お問い合わせ

03-5677-3930WEB

ブログ

2017年12月3日

9402: 薬剤による眼障害Update 山田昌和教授: 聴講印象録

薬剤による眼障害Update 山田昌和教授(第48回東京都眼科医会研修会 2017年12月2日 京王プラザホテル)

最近、眼科での検査が指示された薬剤がある。

  イムセラ(フィンゴリモド):MSに対する薬で、黄斑浮腫が0,2から1,2%出る。投与後3-4カ月で現れ、OCTで見る。DMとぶどう膜炎の既往症例に注意。

  サブリル(ビガバドリン):3分の1で不可逆性の網膜障害を起こす。小児の難治性癲癇などに用いる。

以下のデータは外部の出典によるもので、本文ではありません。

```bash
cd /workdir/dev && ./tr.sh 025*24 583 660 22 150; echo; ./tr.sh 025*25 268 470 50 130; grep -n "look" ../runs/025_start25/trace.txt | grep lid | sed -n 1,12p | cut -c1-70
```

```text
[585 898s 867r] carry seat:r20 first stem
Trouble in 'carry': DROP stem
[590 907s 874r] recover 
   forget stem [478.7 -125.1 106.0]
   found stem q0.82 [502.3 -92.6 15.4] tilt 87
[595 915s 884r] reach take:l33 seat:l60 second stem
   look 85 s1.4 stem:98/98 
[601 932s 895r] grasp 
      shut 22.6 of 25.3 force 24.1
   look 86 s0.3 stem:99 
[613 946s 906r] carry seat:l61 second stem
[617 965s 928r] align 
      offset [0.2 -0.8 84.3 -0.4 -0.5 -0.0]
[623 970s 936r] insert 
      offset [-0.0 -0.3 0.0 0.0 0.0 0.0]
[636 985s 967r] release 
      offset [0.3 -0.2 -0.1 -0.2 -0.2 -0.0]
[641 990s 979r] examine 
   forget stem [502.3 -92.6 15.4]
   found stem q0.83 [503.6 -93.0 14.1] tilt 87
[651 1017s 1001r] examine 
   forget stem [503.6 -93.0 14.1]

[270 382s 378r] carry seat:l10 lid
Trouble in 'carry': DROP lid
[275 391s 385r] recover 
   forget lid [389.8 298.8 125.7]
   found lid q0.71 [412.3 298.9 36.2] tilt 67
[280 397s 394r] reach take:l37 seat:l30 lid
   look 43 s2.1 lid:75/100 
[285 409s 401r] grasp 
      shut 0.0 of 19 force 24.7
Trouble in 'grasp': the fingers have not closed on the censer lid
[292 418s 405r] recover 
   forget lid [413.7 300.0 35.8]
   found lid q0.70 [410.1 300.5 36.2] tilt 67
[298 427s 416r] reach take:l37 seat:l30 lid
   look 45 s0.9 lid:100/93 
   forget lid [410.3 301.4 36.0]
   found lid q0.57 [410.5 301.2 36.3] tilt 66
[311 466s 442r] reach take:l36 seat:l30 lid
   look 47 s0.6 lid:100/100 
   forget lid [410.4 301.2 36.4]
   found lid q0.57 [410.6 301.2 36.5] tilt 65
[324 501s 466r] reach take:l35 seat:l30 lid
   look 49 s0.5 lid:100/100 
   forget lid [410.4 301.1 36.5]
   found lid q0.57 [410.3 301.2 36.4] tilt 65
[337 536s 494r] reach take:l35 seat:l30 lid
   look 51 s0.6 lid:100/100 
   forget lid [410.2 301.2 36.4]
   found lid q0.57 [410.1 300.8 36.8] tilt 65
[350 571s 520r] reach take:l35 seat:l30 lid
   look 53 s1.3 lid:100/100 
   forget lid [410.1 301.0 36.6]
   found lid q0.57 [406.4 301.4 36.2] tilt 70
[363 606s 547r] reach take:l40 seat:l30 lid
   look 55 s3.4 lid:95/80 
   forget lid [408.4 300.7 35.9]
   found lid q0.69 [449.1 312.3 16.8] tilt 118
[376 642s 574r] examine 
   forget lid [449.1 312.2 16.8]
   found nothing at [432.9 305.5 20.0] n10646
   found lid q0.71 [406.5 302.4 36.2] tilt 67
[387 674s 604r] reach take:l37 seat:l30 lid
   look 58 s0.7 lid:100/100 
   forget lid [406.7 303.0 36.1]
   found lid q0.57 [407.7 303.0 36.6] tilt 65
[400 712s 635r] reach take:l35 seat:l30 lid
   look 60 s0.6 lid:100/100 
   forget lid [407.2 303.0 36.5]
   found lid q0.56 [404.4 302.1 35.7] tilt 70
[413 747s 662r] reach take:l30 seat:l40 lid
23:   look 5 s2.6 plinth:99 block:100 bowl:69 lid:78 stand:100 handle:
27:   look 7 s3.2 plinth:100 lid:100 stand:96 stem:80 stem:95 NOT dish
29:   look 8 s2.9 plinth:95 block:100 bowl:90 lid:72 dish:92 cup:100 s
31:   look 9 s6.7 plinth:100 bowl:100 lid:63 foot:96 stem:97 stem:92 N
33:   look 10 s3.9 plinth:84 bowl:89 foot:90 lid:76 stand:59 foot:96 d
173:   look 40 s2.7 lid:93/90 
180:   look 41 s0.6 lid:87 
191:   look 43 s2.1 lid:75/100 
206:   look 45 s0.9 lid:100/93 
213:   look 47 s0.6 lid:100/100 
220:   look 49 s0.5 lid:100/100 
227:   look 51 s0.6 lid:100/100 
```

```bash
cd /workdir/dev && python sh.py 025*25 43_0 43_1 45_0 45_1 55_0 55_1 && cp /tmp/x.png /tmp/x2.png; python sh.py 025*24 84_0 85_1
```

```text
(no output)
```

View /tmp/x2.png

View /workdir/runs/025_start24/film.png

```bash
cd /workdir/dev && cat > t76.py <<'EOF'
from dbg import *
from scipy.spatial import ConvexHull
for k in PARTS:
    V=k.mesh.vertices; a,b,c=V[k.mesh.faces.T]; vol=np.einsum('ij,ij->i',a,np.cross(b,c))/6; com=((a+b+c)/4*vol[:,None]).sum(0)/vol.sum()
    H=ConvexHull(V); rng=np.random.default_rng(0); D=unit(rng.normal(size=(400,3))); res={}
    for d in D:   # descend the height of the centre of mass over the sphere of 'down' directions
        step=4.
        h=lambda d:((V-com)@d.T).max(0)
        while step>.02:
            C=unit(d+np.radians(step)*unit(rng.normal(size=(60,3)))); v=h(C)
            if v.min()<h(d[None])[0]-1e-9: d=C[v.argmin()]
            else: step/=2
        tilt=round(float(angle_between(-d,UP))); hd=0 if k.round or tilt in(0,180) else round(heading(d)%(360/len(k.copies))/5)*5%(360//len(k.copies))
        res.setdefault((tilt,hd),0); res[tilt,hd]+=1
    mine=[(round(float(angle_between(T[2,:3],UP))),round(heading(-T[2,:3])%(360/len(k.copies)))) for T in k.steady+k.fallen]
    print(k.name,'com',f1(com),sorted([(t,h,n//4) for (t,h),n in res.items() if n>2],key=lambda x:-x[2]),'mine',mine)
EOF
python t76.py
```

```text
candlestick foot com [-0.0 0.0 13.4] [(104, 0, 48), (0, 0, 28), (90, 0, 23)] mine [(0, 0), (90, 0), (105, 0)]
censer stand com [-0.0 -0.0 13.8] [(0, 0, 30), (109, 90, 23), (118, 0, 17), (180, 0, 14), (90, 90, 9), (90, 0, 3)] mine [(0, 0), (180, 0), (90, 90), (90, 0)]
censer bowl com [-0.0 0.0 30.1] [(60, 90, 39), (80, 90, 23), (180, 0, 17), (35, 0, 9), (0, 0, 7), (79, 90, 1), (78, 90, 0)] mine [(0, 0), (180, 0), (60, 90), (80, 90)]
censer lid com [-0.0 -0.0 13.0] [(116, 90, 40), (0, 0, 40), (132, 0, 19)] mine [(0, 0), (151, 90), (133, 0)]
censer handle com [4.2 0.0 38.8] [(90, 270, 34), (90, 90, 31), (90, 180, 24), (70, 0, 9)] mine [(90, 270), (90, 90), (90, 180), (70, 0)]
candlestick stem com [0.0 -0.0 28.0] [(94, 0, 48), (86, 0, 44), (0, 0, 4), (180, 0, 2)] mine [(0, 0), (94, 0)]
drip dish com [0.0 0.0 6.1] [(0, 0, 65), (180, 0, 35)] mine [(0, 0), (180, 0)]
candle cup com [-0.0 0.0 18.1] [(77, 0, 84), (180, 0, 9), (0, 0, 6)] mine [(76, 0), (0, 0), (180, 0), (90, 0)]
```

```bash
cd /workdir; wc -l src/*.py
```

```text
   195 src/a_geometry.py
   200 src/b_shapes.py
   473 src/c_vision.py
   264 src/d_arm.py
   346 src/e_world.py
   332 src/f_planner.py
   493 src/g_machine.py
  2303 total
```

  プラケニル(ヒドロキシクロロキン):ブルズアイマクロパシーが数パーセントに出る。総投与量200mgくらいから注意を要す。日本眼科学会のガイドラインがある。視力、細隙灯、眼圧、眼底、(高点障害用)色覚、スペクトラルドメインOCT、10-2で視野検査

 https://www.kiyosawa.or.jp/archives/54746769.html


◎このほか抗がん剤で

  微小管重合阻害剤(パクリタキセル、ドタキセル):肺がんや乳がんに用いられて、黄斑浮腫を起こす。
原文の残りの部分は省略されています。